Figure 6.

Cross-linking of β3a Cys152 in the extracellular loop to α S1–S6. (A) β3a Cys152 cross-links to native Cys, Cys14, and Cys141 in α. The fraction of endogenous cross-linking between β3a Cys152 and α Cys14 or α Cys141 is shown at the bottom of each lane. Immunoblot with anti-BK α antibody. (B) Representative macroscopic currents conducted by WT α plus pWT mβ3a, pWT α plus pWT mβ3a, C14A α plus pWT mβ3a, and C141A α plus pWT mβ3a before (black trace) and after (red trace) 100 nM IbTBX. (C) Normalized current conducted by WT α, pWTα, C14A α, or C141Aα plus pWT mβ3a before and after 100 nM IbTX. Data points are means ± SEM; n > 3. pWT α without mβ3a is shown as a dashed blue line. (D) Extents of endogenous disulfide bond formation between Cys-substituted extracellular flanks of α S0–S6 and Cys152 of pWT β3a.
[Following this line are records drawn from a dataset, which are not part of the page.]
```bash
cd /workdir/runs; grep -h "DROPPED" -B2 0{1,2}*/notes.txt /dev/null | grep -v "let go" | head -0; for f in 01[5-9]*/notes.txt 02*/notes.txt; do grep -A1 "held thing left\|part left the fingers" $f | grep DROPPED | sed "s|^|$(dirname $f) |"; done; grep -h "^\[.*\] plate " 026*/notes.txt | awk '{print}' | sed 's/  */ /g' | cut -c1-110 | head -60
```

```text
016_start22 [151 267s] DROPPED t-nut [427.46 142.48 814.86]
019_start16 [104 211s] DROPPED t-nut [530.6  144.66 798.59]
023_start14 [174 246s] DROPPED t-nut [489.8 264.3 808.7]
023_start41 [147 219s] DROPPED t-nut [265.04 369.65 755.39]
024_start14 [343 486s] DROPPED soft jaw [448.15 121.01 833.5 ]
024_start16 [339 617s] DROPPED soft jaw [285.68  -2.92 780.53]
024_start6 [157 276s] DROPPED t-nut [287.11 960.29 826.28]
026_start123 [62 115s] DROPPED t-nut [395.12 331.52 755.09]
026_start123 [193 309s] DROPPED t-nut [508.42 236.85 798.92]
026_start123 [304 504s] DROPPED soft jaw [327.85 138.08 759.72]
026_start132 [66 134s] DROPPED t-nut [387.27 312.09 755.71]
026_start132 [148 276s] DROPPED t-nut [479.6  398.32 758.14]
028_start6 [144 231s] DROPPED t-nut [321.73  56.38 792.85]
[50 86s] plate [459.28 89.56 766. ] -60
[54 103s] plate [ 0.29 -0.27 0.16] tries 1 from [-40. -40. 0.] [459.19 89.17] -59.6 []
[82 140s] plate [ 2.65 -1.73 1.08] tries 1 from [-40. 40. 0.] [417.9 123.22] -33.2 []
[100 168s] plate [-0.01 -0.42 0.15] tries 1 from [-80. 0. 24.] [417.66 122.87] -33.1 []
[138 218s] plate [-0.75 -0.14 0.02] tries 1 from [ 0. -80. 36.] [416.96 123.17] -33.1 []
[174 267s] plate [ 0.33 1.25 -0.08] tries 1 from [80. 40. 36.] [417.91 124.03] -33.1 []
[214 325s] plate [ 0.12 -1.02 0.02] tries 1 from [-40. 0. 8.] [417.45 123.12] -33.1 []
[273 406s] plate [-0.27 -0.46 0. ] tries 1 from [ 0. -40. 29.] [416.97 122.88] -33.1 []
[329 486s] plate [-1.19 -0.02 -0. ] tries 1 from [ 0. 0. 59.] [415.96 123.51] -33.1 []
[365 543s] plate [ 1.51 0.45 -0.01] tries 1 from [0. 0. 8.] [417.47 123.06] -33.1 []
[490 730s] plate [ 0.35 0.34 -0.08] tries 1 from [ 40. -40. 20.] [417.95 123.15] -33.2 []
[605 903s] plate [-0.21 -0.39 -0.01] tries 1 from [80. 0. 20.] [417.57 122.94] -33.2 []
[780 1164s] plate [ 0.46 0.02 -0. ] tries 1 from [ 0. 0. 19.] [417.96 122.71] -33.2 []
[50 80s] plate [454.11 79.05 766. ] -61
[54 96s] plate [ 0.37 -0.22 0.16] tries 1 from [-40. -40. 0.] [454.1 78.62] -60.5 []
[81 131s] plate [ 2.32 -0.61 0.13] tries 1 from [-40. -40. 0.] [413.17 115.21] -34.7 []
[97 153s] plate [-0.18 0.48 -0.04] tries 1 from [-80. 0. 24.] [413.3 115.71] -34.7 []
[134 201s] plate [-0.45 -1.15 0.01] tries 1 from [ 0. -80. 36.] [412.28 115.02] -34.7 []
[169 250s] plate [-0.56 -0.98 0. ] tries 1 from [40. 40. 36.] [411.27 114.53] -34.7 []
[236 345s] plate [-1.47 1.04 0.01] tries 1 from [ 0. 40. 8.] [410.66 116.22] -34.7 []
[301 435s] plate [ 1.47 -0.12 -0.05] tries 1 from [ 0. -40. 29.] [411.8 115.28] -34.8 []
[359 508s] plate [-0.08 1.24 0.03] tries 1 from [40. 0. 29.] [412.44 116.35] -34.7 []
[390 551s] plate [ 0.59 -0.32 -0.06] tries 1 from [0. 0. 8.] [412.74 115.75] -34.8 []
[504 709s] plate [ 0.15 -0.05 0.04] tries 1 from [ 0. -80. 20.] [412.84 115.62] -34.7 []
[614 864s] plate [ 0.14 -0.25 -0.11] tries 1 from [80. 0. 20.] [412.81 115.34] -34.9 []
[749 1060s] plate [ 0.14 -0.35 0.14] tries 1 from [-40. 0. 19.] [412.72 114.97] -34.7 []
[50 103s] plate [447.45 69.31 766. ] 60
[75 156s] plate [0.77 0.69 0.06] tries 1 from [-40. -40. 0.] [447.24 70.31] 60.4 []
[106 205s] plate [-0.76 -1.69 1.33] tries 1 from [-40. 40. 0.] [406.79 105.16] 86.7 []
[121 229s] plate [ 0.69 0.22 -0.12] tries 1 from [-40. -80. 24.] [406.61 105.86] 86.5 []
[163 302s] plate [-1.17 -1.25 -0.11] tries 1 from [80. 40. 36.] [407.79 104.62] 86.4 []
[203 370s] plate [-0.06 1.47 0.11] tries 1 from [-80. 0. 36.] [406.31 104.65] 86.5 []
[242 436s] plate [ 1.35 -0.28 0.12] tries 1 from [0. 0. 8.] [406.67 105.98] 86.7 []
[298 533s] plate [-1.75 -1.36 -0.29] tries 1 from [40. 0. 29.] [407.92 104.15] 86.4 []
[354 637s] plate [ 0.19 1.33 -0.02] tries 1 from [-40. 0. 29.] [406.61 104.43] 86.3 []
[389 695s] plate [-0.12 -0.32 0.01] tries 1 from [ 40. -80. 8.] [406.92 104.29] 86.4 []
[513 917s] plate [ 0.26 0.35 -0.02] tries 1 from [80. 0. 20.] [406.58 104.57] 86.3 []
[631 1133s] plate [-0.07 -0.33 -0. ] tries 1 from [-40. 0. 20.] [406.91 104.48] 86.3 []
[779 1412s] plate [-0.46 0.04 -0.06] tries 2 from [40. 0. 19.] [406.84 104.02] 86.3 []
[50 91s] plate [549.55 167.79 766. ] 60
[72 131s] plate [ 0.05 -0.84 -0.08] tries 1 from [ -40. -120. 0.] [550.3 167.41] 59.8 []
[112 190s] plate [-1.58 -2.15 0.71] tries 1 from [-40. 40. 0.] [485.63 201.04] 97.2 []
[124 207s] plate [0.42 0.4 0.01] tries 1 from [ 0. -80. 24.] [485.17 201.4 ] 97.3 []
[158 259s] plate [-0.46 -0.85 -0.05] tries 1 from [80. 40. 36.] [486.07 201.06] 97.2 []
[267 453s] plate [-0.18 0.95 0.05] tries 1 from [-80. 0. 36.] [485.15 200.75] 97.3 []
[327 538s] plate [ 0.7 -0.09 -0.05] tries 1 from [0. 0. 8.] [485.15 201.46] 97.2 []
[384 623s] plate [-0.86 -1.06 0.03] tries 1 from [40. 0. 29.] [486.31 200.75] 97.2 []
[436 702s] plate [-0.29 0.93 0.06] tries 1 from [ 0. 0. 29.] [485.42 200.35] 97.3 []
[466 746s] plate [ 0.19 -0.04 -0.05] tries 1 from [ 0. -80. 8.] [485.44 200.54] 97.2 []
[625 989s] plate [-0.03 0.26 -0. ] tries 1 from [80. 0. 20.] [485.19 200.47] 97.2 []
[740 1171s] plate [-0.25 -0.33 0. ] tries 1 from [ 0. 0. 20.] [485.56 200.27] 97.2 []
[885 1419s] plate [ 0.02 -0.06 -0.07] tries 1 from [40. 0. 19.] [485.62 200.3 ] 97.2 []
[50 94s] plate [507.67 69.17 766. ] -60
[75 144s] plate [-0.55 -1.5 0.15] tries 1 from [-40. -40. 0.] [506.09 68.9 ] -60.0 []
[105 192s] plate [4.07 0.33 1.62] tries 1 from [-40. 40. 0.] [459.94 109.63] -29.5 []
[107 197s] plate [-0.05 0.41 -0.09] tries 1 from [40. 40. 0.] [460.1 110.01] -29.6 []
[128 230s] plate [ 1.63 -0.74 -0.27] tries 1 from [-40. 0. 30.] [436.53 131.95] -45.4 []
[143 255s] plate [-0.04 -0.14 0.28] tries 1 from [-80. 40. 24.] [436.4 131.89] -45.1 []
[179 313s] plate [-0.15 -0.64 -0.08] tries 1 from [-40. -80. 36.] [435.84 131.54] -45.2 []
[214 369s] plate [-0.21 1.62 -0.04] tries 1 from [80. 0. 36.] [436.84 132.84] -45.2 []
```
The α residues substituted by Cys are shown on the left. The extents of disulfide bond formation are represented by bars in the horizontal direction. In the cases in which the mean extent of disulfide bond formation was zero, the value 0.5% was plotted to identify these pairs as tested. (E–G) Normalized current conducted by P137C α with or without pWT mβ3a, G260C α with or without pWT mβ3a, and K296C α with or without pWT mβ3a before and after 100 nM IbTX. pWTα plus pWT mβ3a is shown as a dashed line. Data are means ± SEM; n ≥ 3. (Insets) Representative macroscopic currents conducted by P137C α plus pWT mβ3a, G260C α plus pWT mβ3a, and K296C α plus pWT mβ3a before (black trace) and after (red trace) 100 nM IbTX.